What is a Living Wage and how is it calculated?
The Living Wage in Ireland is an evidence based wage which is deemed to be the minimum hourly income necessary for a single employee working full-time to meet their basic needs to ensure a minimum acceptable standard of living. It is based on the changes in the minimum cost of living and income taxes where it demonstrates that work should provide adequate income to enable employees to afford a socially acceptable standard of living. In 2020 some of the costs required for this acceptable minimum standard reduced on average by 4%, such as energy, food and household goods. However, this saving was negated by the increase in the rental market of an average of 7.5%. If the cost of renting a home in Ireland had not increased, the Living Wage would have stood at €11.90 and not the current rate of €12.30 per hour. Continued rising rents have increased the Living Wage rate, where rental now accounts for over half of a single person’s minimum living costs in Dublin and over one third outside of the capital.
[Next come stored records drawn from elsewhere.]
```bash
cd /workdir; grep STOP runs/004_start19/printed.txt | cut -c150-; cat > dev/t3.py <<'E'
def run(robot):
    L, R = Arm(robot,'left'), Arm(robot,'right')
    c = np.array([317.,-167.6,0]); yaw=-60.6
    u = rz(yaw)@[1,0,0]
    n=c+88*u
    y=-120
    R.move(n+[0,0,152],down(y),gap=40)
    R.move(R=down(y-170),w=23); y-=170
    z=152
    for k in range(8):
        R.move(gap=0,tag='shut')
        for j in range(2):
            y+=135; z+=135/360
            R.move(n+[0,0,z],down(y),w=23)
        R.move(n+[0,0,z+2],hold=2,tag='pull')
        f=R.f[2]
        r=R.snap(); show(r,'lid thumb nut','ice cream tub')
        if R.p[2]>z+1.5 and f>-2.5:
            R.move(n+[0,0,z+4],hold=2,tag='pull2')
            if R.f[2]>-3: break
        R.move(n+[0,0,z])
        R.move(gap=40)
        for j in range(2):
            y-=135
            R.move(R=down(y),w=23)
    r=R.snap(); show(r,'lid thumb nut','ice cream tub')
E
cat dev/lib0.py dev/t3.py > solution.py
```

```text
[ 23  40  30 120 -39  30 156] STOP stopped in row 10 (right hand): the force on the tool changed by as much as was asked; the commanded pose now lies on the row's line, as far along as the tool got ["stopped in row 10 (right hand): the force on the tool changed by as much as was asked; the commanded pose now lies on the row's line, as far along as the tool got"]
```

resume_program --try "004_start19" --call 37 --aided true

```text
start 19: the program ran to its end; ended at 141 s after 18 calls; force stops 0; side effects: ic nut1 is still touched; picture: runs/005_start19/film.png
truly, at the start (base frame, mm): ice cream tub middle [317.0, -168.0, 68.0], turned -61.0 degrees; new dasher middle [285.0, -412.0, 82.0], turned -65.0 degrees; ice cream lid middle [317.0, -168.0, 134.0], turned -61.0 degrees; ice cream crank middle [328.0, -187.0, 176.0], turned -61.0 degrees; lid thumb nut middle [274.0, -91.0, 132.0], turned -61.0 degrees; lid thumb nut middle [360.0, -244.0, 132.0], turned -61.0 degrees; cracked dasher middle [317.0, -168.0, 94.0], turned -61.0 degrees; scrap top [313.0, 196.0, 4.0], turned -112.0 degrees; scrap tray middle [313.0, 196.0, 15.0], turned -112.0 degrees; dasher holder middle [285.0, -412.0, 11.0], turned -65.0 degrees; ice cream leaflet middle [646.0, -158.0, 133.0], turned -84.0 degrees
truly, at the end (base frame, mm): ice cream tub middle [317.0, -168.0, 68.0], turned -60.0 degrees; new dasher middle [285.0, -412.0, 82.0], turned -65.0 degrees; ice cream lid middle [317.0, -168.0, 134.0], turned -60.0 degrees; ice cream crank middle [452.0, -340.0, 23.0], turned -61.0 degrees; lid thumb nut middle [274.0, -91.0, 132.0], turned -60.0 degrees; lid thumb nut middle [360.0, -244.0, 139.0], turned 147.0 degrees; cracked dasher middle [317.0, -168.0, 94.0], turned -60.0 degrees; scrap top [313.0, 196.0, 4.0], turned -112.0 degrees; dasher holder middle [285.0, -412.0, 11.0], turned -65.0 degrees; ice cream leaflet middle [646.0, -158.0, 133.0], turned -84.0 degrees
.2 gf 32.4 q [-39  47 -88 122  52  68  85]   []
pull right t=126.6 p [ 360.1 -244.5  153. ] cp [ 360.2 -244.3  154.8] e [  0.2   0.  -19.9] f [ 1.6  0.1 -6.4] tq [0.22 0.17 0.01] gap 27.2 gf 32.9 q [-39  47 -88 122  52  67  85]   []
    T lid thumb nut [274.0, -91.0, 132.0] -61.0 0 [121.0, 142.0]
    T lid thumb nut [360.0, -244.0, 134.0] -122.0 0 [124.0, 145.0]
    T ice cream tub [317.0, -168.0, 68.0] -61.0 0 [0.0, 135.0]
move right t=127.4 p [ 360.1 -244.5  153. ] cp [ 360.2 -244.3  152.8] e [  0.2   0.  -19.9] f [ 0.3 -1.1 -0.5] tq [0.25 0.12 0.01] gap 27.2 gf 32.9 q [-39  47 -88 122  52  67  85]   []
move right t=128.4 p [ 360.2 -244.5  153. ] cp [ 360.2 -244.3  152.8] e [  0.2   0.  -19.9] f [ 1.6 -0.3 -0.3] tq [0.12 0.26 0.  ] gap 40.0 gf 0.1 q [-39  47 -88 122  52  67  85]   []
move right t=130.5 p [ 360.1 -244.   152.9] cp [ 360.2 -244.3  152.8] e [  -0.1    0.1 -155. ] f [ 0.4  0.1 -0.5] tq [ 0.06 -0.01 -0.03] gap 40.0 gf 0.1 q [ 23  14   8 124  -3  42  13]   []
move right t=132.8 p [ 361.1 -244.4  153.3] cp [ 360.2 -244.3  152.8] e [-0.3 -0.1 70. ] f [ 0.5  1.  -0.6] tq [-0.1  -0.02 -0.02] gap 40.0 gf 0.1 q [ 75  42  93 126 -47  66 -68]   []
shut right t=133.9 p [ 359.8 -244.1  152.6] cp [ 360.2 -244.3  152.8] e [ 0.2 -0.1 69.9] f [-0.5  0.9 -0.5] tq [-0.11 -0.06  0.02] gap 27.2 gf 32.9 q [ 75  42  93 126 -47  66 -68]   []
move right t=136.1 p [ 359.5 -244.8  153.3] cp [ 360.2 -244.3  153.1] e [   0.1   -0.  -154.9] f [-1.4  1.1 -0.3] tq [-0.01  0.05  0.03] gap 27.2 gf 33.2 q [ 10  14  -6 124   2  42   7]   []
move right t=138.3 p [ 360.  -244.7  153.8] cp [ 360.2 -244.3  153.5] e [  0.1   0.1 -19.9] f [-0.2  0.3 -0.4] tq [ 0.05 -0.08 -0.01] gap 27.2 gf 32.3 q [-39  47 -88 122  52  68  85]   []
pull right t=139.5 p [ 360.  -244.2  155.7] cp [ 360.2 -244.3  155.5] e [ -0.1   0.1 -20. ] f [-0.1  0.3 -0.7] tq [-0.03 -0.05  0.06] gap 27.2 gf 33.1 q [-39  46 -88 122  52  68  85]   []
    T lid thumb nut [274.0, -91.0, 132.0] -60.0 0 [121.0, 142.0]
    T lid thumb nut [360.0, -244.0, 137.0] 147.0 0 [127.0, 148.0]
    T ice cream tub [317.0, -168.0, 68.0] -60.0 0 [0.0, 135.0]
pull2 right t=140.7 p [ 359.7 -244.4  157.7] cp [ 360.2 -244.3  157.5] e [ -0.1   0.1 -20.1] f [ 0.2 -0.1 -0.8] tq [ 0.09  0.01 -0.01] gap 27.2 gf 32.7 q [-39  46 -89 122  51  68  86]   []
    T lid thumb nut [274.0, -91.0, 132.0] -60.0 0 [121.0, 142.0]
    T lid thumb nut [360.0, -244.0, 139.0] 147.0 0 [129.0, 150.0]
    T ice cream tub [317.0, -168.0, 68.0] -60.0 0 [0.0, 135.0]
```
What is a Living Wage based on?
It is based on needs, not wants or desires and is an average gross salary which provides adequate income to allow employees to afford a socially acceptable standard of living. The Living Wage is evidence based derived from social consensus from consensual Budget Standards research.
The National Minimum Wage does not reflect the cost of a standard of living as opposed to a living wage which is benchmarked against the cost of a minimum standard of living. The National Minimum Wage is set by policy makers whereas the Living Wage is based on evidence and research.
The Living Wage is reviewed each year to take into consideration any changes to the cost of a minimum essential standard of living in Ireland. The National Minimum Wage does not vary as living costs change.
What is the likely impact of a Living Wage as opposed to a Minimum Wage?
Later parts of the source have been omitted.